Cypherpunks’ influence on Bitcoin creator Satoshi Nakamoto can be seen in his writings. Adam Back and Wei Dai were cited in the Bitcoin whitepaper, and Nakamoto also once referred to Bitcoin as an implementation of Dai’s b-money proposal and cypherpunk Nick Szabo’s Bitgold concept. Back, Dai, and Szabo are all well-known cypherpunks due to their past works. Hal Finney, who received the first ever bitcoin transaction from Satoshi Nakamoto, was also a cypherpunk.

“We the Cypherpunks are dedicated to building anonymous systems. We are defending our privacy with cryptography, with anonymous mail forwarding systems, with digital signatures, and with electronic money,” wrote Eric Hughes in “A Cypherpunk’s Manifesto” back in 1993.

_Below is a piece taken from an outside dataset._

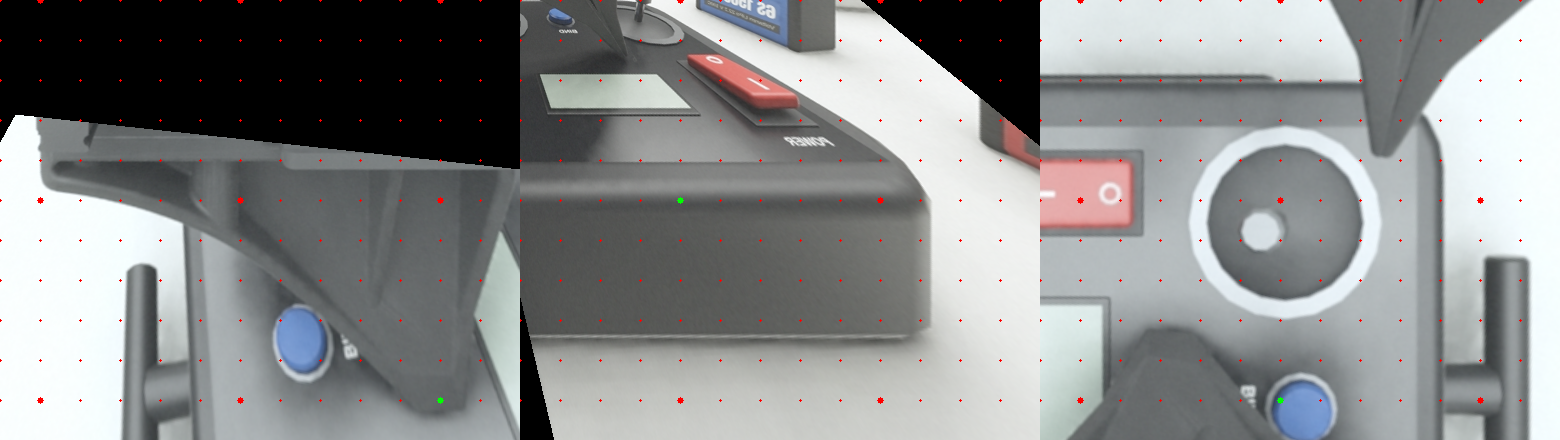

The key ethos of how cypherpunks planned to alter society was found later in Hughes’s manifesto where he discussed how these individuals did not much care whether or not government, institutions, or others approved of the software they wrote. They were going to write privacy-enhancing software for anyone to use, and there was nothing anyone could do about it.

“Our code is free for all to use, worldwide. We don't much care if you don't approve of the software we write. We know that software can't be destroyed and that a widely dispersed system can't be shut down,” wrote Hughes.

The point of Bitcoin as an alternative financial system is that it cannot be shut down. Unlike the gold-backed e-currency systems of the past, such as Egold or Liberty Reserve, the level of decentralization in Bitcoin has proven resilient to government takedown (at least up to this point). The often-used analogy here is that Bitcoin is Bittorrent while Egold and Liberty Reserve were Napster.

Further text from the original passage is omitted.